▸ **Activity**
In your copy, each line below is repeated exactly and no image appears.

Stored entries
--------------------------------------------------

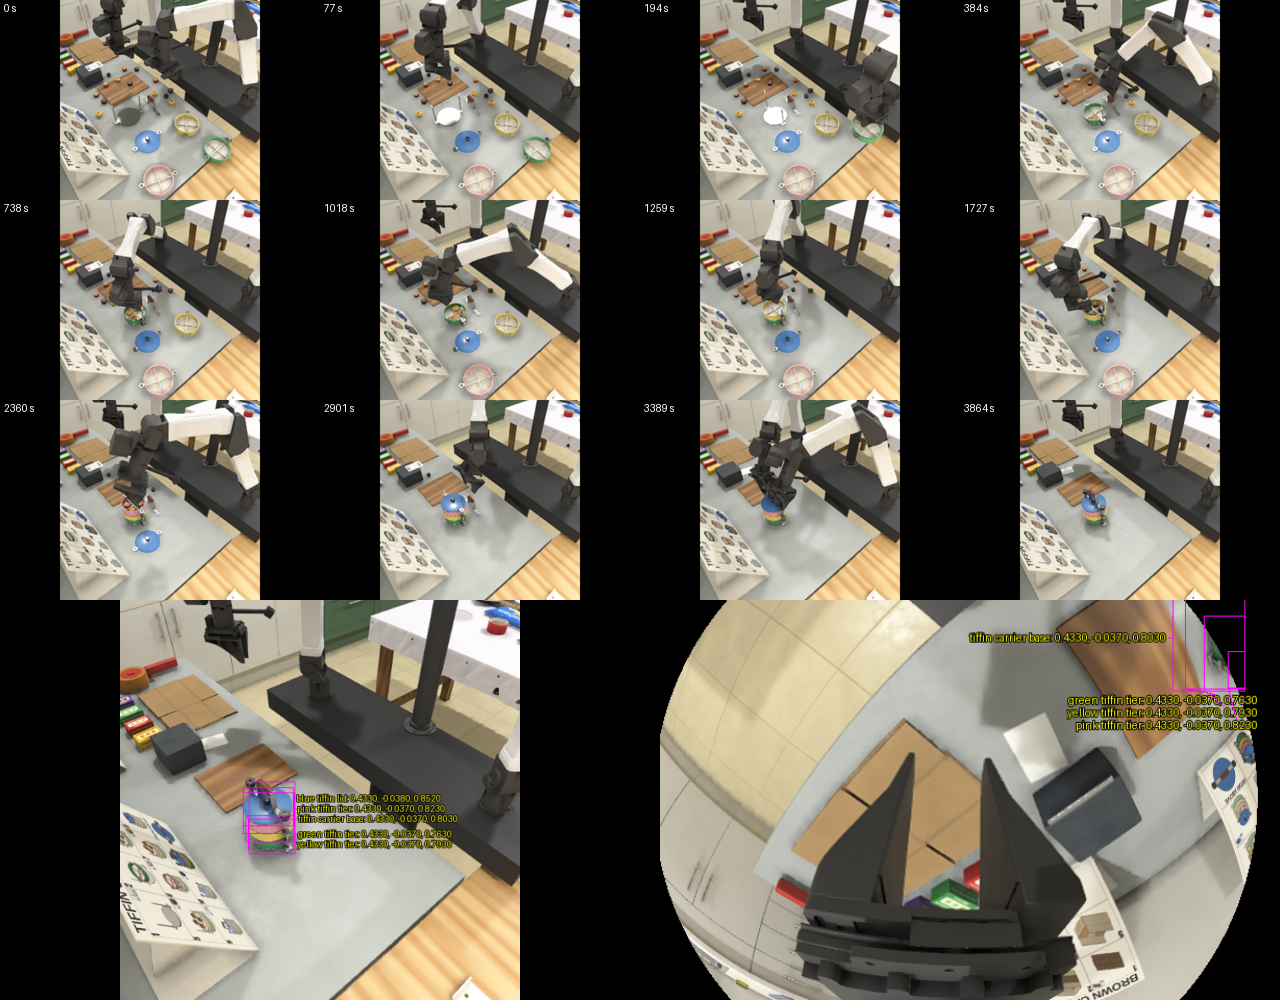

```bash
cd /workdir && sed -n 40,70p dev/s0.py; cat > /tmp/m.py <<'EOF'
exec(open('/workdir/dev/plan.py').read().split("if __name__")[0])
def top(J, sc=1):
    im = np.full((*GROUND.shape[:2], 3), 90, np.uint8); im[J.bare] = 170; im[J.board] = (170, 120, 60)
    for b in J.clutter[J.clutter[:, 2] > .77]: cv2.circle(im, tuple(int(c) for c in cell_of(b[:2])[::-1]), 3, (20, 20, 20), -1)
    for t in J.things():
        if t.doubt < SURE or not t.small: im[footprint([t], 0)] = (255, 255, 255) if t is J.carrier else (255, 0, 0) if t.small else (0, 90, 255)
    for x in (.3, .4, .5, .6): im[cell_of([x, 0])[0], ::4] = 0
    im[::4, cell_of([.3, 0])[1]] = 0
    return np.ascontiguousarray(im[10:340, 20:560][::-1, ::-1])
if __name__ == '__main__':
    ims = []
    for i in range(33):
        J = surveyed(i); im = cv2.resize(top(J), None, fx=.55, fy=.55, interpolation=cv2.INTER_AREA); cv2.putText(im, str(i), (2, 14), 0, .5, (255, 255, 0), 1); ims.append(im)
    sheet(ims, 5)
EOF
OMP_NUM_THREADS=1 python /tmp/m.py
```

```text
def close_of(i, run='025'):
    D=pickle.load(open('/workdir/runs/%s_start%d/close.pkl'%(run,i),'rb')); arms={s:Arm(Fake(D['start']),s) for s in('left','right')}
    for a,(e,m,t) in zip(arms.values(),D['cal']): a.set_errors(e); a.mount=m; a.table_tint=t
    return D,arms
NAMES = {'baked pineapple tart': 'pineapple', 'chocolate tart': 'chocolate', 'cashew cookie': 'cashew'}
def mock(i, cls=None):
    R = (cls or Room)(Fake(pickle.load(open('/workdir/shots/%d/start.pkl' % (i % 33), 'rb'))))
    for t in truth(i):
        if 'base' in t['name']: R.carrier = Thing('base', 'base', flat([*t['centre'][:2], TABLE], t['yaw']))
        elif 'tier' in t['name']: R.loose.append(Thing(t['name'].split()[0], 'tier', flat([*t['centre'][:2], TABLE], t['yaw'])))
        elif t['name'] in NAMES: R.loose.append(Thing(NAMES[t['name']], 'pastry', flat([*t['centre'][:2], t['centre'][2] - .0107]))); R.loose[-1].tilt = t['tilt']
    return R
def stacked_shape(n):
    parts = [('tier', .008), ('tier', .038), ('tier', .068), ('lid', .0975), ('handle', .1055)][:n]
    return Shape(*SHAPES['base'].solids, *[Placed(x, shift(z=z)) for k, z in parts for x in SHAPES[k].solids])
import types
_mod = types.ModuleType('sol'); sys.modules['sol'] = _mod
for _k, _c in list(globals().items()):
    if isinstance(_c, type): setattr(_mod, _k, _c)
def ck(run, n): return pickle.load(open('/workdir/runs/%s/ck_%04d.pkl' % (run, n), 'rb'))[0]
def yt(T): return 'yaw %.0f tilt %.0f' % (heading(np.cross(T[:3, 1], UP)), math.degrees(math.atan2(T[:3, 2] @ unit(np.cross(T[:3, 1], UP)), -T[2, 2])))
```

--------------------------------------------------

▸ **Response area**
```bash
cd /workdir && sed -n 40,70p dev/s0.py; cat > /tmp/m.py <<'EOF'
exec(open('/workdir/dev/plan.py').read().split("if __name__")[0])
def top(J, sc=1):
    im = np.full((*GROUND.shape[:2], 3), 90, np.uint8); im[J.bare] = 170; im[J.board] = (170, 120, 60)
    for b in J.clutter[J.clutter[:, 2] > .77]: cv2.circle(im, tuple(int(c) for c in cell_of(b[:2])[::-1]), 3, (20, 20, 20), -1)
    for t in J.things():
        if t.doubt < SURE or not t.small: im[footprint([t], 0)] = (255, 255, 255) if t is J.carrier else (255, 0, 0) if t.small else (0, 90, 255)
    for x in (.3, .4, .5, .6): im[cell_of([x, 0])[0], ::4] = 0
    im[::4, cell_of([.3, 0])[1]] = 0
    return np.ascontiguousarray(im[10:340, 20:560][::-1, ::-1])
if __name__ == '__main__':
    ims = []
    for i in range(33):
        J = surveyed(i); im = cv2.resize(top(J), None, fx=.55, fy=.55, interpolation=cv2.INTER_AREA); cv2.putText(im, str(i), (2, 14), 0, .5, (255, 255, 0), 1); ims.append(im)
    sheet(ims, 5)
EOF
OMP_NUM_THREADS=1 python /tmp/m.py
```

```text
def close_of(i, run='025'):
    D=pickle.load(open('/workdir/runs/%s_start%d/close.pkl'%(run,i),'rb')); arms={s:Arm(Fake(D['start']),s) for s in('left','right')}
    for a,(e,m,t) in zip(arms.values(),D['cal']): a.set_errors(e); a.mount=m; a.table_tint=t
    return D,arms
NAMES = {'baked pineapple tart': 'pineapple', 'chocolate tart': 'chocolate', 'cashew cookie': 'cashew'}
def mock(i, cls=None):
    R = (cls or Room)(Fake(pickle.load(open('/workdir/shots/%d/start.pkl' % (i % 33), 'rb'))))
    for t in truth(i):
        if 'base' in t['name']: R.carrier = Thing('base', 'base', flat([*t['centre'][:2], TABLE], t['yaw']))
        elif 'tier' in t['name']: R.loose.append(Thing(t['name'].split()[0], 'tier', flat([*t['centre'][:2], TABLE], t['yaw'])))
        elif t['name'] in NAMES: R.loose.append(Thing(NAMES[t['name']], 'pastry', flat([*t['centre'][:2], t['centre'][2] - .0107]))); R.loose[-1].tilt = t['tilt']
    return R
def stacked_shape(n):
    parts = [('tier', .008), ('tier', .038), ('tier', .068), ('lid', .0975), ('handle', .1055)][:n]
    return Shape(*SHAPES['base'].solids, *[Placed(x, shift(z=z)) for k, z in parts for x in SHAPES[k].solids])
import types
_mod = types.ModuleType('sol'); sys.modules['sol'] = _mod
for _k, _c in list(globals().items()):
    if isinstance(_c, type): setattr(_mod, _k, _c)
def ck(run, n): return pickle.load(open('/workdir/runs/%s/ck_%04d.pkl' % (run, n), 'rb'))[0]
def yt(T): return 'yaw %.0f tilt %.0f' % (heading(np.cross(T[:3, 1], UP)), math.degrees(math.atan2(T[:3, 2] @ unit(np.cross(T[:3, 1], UP)), -T[2, 2])))
```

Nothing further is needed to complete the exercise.